そのほか、AudioBox 44VSLの入力側、出力側それぞれのレベル調整を行なえるミキサー機能も用意されているので、なかなか便利に使うことができそうだ。
このように24bit/96kHzが4ch同時にレコーディングできる環境をNexus 10で実現できたわけで、これはなかなか画期的といえる。試しに手元にあったGalaxy Nexusでも試したところ、こちらでも同様に動かすことができた。また編集部から借りたNexus 7でも同じように動かすことができたので、汎用性は高そうだ。
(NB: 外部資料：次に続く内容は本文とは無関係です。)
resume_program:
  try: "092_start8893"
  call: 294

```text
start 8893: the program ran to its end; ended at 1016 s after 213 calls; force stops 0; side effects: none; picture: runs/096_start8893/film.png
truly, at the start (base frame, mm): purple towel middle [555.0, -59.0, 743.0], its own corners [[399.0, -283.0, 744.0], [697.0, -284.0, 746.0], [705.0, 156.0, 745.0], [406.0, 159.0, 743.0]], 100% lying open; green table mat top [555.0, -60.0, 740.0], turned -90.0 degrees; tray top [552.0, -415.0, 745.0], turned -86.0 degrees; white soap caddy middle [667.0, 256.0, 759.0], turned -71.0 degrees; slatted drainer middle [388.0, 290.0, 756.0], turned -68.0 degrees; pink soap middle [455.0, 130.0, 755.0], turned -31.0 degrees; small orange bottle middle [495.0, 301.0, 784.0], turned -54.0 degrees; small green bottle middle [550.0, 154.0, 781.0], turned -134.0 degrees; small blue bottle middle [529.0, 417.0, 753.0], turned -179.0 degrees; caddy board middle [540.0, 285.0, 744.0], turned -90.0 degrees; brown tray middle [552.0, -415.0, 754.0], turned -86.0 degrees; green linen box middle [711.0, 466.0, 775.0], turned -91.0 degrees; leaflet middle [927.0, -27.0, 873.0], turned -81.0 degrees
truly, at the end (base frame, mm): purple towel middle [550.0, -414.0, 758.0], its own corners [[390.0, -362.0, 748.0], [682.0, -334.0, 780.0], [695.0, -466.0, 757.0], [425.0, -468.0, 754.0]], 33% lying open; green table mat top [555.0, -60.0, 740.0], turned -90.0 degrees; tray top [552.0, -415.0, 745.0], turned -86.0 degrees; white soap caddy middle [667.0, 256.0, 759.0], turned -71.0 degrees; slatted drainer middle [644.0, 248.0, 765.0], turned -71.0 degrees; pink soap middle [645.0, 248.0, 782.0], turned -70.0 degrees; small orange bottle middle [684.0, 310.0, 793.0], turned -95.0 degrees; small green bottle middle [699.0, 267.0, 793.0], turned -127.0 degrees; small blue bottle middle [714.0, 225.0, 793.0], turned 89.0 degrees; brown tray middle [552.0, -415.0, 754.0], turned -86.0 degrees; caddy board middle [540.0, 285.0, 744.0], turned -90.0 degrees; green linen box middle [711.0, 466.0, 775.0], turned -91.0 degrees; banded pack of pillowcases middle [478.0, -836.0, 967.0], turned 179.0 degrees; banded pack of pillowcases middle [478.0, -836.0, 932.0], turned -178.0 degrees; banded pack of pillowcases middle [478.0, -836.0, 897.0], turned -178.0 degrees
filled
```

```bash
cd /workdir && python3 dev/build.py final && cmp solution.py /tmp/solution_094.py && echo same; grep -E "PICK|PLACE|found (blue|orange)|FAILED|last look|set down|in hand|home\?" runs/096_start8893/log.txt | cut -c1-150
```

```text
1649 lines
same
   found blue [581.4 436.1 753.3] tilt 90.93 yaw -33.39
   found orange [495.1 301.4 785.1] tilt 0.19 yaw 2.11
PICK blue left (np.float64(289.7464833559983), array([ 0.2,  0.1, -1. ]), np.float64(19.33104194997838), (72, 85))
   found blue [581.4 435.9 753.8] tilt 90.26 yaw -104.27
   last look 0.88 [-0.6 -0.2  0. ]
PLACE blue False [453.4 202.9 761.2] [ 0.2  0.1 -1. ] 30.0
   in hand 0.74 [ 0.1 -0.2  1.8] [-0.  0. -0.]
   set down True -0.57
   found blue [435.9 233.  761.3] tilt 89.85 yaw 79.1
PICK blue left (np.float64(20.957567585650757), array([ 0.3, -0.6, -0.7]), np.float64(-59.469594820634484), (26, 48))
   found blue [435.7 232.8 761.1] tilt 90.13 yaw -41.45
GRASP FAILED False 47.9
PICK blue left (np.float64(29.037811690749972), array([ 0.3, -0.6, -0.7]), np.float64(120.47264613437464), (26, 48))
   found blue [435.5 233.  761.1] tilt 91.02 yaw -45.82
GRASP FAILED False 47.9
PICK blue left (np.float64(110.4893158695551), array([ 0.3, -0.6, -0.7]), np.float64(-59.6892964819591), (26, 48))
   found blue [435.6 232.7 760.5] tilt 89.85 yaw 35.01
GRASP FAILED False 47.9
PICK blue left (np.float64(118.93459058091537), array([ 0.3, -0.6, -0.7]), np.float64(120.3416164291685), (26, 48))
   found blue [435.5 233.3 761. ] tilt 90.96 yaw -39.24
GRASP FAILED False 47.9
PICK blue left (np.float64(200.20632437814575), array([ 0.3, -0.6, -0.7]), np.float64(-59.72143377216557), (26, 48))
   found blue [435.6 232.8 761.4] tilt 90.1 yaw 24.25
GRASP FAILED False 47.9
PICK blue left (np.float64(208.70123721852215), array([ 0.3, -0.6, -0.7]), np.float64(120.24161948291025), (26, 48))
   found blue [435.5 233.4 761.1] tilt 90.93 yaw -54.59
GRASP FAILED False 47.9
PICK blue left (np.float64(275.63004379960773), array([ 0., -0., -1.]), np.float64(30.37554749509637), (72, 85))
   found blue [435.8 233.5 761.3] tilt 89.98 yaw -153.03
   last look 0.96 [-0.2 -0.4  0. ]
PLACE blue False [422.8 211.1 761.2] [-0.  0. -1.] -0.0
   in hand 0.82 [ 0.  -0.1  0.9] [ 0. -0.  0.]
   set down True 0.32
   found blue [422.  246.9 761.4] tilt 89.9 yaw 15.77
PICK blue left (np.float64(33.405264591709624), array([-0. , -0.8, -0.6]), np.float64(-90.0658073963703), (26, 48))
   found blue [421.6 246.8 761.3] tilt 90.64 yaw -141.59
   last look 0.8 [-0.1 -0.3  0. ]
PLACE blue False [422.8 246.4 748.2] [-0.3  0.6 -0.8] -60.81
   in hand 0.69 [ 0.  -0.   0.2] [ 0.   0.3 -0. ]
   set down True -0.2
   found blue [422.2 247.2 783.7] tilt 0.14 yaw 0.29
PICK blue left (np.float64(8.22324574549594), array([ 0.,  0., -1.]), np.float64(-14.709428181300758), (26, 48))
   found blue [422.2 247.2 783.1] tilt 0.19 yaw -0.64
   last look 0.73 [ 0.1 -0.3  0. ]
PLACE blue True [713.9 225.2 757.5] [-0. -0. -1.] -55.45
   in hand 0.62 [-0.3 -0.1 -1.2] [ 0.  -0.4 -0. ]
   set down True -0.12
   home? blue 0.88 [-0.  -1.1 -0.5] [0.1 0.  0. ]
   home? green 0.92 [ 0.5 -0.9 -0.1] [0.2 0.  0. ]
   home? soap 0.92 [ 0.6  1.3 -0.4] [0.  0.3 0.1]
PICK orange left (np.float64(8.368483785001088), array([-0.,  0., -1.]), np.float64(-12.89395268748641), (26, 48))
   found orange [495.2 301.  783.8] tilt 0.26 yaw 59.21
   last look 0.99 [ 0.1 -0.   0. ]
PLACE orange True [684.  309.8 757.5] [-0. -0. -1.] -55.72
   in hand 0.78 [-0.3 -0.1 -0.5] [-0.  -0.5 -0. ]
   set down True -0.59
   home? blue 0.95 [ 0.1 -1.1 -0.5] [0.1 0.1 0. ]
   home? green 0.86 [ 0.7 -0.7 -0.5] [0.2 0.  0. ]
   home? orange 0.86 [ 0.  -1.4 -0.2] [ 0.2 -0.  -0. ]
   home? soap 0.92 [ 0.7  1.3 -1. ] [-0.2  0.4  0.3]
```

ただし、やはり大きなネックであると感じるのは、そのシステム構成。USBオーディオデバイスを掴んでいるのがAndroid OSではなく、アプリ自身であり、これが直接ハードと接続しているという点だ。だからこそ、root化することなく、USBオーディオを利用することができたわけだが、USBオーディオが利用できるのはアプリ内だけの話なのだ。せっかく、DTM系のアプリがいろいろと登場し始めているのに、それらで利用できないというのが残念なところ。
Androidを採用した端末メーカーが、USBオーディオを全面的に開放してくれるのがベストではあるが、すぐにそうした動きになるとはあまり期待できない。ただ、eXtream Software Developmentでは、他のアプリでも利用可能なソフトを開発中のようなので、ぜひそこに期待したい。